La elección de los combonianos

Y así, al final del curso escolar de 1943, Alberto tomó la pluma en la mano y escribió a los superiores de los combonianos de Verona: “El infrascrito Alberto Buffoni, alumno del seminario de Bérgamo, promovido al tercer curso de bachillerato, con el consentimiento del director espiritual, del párroco, del rector y de sus padres, presenta humildemente su solicitud de admisión en este instituto misionero…”.

La madre, al estar el padre en el extranjero por motivos de trabajo, expresó su consentimiento en una carta fechada el 6 de septiembre de 1943. “Con el consentimiento también de mi marido actualmente en el extranjero, permito libremente que dicho hijo ingrese en este Instituto”. No hace falta añadir que tanto el párroco como el rector dieron la mejor información. El párroco aseguró que “desde hace tiempo ya sentía la vocación por las misiones extranjeras y, tras una prolongada y madura reflexión, se decidió a dar el paso”.

En el seminario menor de Clusone, en Bérgamo, Alberto encontró el libro “Tratado de la verdadera devoción a la Virgen” de la beata María Grignon de Montfort. Esa lectura-meditación sentó las bases de una sólida devoción a la Madre de Dios, que mantuvo y aumentó a lo largo de su vida. Una muestra de esta devoción es también lo que ocurrió cuando murió su madre: quiso que todos los miembros de la familia que se encontraban en la habitación donde yacía la difunta cantaran con él el Magnificat, y como sacerdote se le veía siempre con el rosario en la mano.

En México, durante el terremoto, estaba en la iglesia y, al ver que la estatua de la Virgen se tambaleaba, corrió a abrazarla para que no se cayera, gritando: “Yo te salvo y tú me salvas”. En sus sermones e instrucciones siempre había una referencia a la Virgen y lo mismo ocurría en las familias que visitaba.

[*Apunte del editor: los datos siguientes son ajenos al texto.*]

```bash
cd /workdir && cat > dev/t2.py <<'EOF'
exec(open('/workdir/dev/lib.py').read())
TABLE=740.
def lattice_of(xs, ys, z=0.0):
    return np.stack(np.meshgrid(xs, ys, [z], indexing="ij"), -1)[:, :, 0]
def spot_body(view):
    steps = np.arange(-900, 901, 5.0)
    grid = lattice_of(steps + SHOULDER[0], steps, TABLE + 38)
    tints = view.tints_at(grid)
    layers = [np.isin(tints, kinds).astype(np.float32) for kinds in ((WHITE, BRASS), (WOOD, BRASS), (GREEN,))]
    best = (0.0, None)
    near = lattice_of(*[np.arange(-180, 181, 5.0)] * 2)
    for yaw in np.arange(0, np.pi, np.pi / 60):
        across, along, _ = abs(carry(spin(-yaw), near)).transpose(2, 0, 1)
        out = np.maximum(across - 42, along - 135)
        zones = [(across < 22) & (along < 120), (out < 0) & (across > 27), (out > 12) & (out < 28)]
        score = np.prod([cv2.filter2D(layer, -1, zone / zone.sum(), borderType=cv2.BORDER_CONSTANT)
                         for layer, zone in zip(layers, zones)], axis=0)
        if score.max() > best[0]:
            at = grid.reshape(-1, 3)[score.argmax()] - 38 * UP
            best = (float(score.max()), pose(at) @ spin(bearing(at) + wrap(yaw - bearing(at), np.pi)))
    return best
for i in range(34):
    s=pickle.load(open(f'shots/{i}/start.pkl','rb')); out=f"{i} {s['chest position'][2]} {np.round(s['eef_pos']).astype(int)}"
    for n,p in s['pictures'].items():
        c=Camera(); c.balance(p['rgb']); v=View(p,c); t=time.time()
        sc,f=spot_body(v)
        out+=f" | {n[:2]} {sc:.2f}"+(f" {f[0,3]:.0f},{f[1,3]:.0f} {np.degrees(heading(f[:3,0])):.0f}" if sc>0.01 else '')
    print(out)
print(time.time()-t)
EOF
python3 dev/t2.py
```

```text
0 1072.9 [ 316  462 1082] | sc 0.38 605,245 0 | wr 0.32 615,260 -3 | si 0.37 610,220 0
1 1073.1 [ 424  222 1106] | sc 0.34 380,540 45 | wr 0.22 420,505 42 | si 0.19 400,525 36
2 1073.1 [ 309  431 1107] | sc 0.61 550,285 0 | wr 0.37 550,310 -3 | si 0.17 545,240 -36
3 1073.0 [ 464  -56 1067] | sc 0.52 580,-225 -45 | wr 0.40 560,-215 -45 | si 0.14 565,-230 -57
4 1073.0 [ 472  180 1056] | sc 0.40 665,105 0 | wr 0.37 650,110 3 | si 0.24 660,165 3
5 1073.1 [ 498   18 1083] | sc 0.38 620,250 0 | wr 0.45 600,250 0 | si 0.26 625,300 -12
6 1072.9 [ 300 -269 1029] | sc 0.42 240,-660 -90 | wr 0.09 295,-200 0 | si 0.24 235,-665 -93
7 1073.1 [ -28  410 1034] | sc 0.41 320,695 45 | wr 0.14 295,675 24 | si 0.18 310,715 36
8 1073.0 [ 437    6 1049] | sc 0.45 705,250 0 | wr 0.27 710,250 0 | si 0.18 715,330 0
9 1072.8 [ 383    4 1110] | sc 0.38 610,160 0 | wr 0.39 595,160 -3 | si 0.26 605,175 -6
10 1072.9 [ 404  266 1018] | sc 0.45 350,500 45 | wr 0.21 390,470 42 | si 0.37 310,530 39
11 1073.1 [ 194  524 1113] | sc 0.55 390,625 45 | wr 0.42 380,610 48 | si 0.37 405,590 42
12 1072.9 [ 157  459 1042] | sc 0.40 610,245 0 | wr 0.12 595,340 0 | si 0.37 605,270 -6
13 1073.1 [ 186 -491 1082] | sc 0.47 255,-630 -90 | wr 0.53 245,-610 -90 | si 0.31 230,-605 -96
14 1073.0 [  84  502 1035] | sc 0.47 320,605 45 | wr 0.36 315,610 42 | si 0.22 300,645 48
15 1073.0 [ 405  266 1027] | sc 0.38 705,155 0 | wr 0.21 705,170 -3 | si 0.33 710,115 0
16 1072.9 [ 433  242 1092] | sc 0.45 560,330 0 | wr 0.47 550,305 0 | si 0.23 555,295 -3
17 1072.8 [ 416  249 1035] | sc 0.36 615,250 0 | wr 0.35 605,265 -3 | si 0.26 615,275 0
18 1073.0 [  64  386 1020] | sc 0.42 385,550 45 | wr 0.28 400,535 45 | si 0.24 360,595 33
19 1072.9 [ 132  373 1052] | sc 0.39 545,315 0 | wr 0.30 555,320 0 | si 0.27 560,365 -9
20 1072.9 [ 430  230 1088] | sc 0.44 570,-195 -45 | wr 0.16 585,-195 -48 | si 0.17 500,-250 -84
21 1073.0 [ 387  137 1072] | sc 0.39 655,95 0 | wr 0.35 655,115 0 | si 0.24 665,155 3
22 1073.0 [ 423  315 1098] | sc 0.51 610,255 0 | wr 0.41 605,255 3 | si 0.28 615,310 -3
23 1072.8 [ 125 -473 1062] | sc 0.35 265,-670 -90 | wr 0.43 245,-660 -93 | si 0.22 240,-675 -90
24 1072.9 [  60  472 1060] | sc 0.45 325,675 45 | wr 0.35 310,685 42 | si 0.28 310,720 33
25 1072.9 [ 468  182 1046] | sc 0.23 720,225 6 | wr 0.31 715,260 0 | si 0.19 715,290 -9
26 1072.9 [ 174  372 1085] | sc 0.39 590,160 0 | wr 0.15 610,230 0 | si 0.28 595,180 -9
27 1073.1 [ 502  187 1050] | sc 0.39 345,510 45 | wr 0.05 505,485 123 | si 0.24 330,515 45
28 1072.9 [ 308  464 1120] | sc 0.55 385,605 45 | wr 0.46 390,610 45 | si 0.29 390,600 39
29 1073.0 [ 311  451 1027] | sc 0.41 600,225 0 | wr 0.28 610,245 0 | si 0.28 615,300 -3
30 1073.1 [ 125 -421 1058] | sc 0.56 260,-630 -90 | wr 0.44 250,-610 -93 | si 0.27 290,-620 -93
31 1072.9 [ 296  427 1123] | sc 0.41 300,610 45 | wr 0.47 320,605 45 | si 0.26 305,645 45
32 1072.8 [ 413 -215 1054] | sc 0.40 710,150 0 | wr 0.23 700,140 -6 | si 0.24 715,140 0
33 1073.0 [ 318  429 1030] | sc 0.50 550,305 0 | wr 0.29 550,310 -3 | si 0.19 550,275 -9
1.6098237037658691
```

En las diversas peticiones de renovación de votos y de acceso a las Órdenes Sagradas, siempre apeló a la intercesión de la Inmaculada para asegurar la perseverancia fiel en su vocación y sus compromisos. Junto a la Virgen estaba San José, del que también era especialmente devoto. Pero, entre sus devociones, hay que mencionar (ya que las menciona a menudo en sus cartas) a Santa Teresa de Lisieux, a San Martín de Porres y, por supuesto, al Beato Daniel Comboni, cuyas frases repetía constantemente, sobre todo las que se referían a la evangelización.

Hacia el sacerdocio

El 7 de septiembre de 1943 Alberto ingresa en el noviciado de Venegono Superiore, donde el padre Antonio Todesco es maestro de novicios. Tres días más tarde le llegó la tarjeta postal perfecta para los militares. Debía ir a Rusia, pero para entonces era un novicio y se salvó. Alberto se propuso inmediatamente superar su carácter más bien impulsivo y expansivo. “Es bueno y generoso”, escribió el P. Maestro, “lleno de buena voluntad para triunfar como buen misionero”. Ama su vocación y para ser fiel a ella no le importan los sacrificios. Siempre ha mostrado una piedad fuerte y convencida. Su carácter es todavía un poco ligero y despistado, pero sus cualidades y su compromiso le permiten avanzar’.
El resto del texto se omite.